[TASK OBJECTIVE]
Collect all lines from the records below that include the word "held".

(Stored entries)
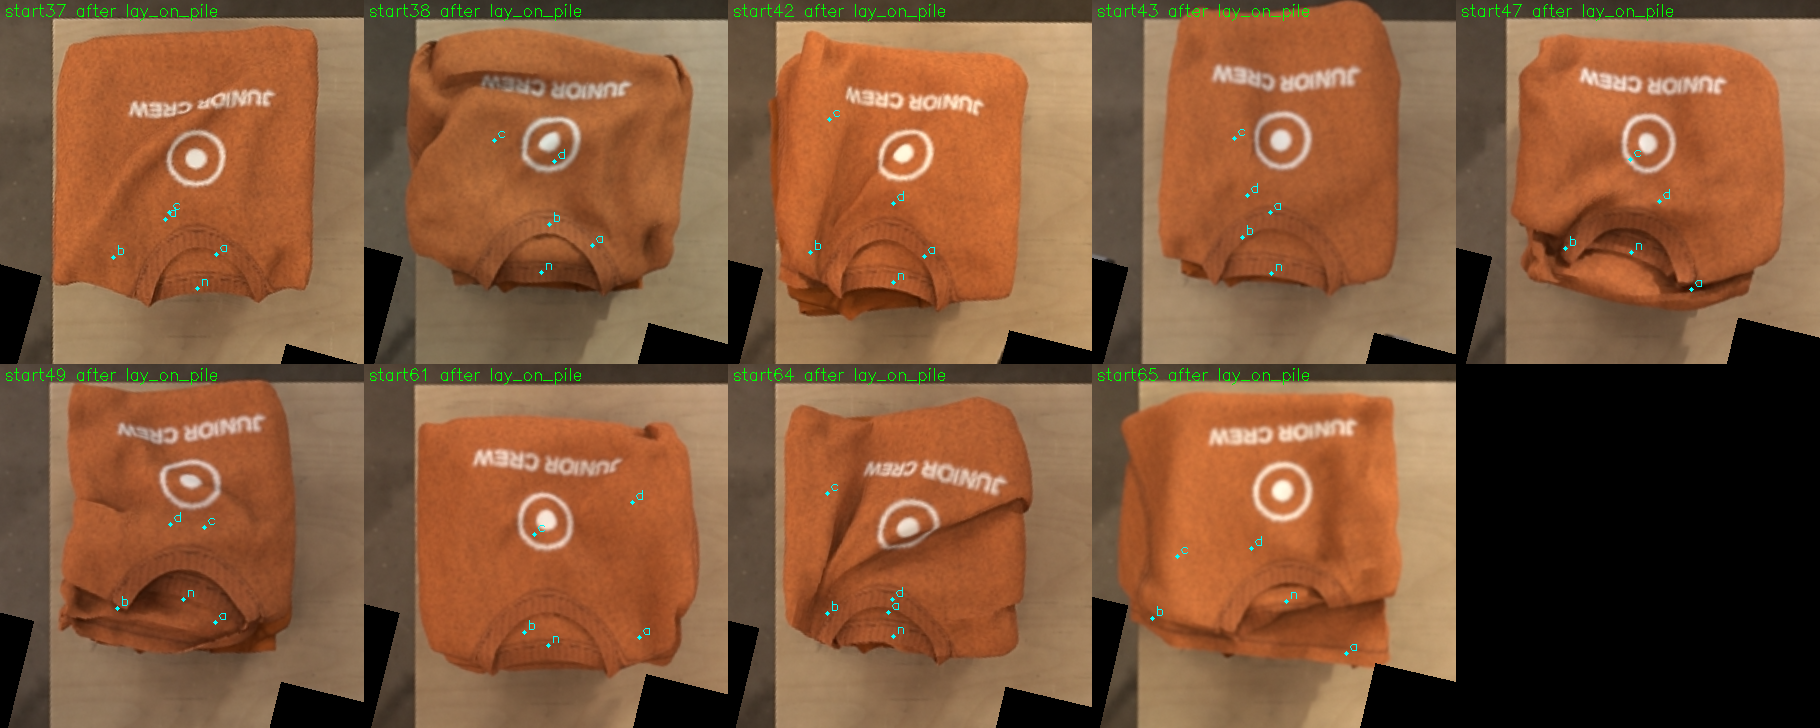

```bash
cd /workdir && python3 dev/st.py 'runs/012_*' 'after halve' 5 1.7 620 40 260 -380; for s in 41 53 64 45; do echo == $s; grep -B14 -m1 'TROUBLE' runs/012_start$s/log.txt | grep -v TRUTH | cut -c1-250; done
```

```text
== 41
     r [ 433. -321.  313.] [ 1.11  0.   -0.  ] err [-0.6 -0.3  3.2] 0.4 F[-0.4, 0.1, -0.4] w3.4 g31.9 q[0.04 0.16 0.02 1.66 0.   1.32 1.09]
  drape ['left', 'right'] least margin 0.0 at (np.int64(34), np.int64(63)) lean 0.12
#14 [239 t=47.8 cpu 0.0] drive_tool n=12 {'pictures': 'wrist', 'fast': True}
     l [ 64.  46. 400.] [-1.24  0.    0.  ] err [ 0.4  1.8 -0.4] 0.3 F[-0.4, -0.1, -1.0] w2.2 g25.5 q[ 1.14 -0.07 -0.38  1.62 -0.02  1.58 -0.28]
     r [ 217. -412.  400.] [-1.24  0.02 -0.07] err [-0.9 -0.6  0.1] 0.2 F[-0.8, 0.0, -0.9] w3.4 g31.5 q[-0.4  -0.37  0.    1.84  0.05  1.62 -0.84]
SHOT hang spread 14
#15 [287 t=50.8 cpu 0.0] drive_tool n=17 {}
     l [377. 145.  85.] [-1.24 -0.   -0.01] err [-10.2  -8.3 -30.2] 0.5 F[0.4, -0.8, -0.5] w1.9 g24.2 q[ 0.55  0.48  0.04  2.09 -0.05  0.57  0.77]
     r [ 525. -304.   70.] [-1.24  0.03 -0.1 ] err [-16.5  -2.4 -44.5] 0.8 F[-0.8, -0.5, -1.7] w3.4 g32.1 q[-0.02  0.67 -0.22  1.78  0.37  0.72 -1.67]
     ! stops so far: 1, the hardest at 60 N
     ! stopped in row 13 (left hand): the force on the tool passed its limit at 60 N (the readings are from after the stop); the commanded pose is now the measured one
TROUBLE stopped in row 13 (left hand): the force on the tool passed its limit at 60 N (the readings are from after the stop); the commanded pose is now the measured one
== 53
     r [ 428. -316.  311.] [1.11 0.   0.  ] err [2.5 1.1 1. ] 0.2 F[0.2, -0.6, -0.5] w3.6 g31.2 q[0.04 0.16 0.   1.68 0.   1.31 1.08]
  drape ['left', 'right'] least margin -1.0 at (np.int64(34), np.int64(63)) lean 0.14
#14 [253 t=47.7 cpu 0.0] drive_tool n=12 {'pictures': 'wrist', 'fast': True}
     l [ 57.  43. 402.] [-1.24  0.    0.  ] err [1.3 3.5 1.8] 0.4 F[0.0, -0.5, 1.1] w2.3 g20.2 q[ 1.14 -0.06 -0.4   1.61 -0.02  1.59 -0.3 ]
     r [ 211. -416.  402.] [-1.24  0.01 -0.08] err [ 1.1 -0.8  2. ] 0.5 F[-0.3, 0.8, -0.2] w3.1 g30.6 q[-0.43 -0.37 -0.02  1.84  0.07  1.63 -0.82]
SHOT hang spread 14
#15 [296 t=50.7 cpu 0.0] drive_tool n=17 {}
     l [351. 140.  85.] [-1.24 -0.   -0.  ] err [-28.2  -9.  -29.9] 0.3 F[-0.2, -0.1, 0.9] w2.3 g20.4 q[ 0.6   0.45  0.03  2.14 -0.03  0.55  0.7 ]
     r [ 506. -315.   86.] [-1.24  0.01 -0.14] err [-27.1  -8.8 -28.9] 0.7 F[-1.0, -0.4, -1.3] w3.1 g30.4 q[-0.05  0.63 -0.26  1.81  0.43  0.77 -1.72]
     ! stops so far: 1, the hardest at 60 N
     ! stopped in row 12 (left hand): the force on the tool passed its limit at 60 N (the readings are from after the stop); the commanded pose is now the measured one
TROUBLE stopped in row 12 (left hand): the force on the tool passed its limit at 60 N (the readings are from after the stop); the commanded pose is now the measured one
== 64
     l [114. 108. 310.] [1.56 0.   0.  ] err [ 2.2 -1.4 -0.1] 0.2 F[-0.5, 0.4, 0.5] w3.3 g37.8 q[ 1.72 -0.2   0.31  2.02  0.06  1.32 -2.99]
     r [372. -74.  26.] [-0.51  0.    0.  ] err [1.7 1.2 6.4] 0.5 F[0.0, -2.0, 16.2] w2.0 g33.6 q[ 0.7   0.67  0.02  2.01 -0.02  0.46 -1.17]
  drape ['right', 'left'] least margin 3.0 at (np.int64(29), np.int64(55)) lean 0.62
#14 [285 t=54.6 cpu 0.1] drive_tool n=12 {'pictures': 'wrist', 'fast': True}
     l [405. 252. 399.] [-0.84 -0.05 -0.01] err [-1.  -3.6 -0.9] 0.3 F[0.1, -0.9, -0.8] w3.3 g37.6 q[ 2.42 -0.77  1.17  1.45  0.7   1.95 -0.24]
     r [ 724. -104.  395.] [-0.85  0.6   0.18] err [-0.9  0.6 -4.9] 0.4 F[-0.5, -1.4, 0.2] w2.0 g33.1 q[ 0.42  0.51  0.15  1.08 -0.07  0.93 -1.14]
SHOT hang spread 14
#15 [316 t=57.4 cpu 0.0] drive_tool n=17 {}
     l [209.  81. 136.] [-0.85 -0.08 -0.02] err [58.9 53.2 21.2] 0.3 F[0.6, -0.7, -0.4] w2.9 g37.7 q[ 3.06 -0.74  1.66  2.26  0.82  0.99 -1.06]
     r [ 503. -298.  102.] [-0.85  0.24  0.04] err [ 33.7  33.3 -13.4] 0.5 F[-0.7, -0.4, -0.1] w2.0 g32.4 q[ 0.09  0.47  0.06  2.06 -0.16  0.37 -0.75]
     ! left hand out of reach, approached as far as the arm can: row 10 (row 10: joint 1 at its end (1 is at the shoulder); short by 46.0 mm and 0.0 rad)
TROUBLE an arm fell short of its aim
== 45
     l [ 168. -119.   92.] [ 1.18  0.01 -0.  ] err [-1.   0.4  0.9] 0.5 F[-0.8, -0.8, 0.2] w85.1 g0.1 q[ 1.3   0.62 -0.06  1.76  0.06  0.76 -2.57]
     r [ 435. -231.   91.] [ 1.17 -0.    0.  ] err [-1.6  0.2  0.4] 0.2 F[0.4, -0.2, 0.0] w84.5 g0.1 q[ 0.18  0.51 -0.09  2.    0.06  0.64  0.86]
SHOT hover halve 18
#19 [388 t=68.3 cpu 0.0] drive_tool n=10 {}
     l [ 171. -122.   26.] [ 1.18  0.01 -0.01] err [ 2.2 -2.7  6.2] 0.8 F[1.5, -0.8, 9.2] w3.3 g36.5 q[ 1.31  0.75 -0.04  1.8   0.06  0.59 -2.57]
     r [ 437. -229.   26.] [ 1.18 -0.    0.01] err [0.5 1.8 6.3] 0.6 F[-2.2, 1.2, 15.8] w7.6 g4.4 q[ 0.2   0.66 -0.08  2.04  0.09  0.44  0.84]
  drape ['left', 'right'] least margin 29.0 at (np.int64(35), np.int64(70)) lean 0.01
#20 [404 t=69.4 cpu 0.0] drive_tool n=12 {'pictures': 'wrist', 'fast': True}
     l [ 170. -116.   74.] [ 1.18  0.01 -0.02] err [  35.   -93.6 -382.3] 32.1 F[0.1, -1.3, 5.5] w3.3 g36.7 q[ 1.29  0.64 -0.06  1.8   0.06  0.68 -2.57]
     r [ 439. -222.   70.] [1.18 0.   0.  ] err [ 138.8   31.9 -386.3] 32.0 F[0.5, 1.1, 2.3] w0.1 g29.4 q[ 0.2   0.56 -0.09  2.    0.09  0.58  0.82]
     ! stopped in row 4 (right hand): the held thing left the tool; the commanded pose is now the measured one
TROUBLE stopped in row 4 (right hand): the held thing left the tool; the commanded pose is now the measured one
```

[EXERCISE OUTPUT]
     ! stopped in row 4 (right hand): the held thing left the tool; the commanded pose is now the measured one
TROUBLE stopped in row 4 (right hand): the held thing left the tool; the commanded pose is now the measured one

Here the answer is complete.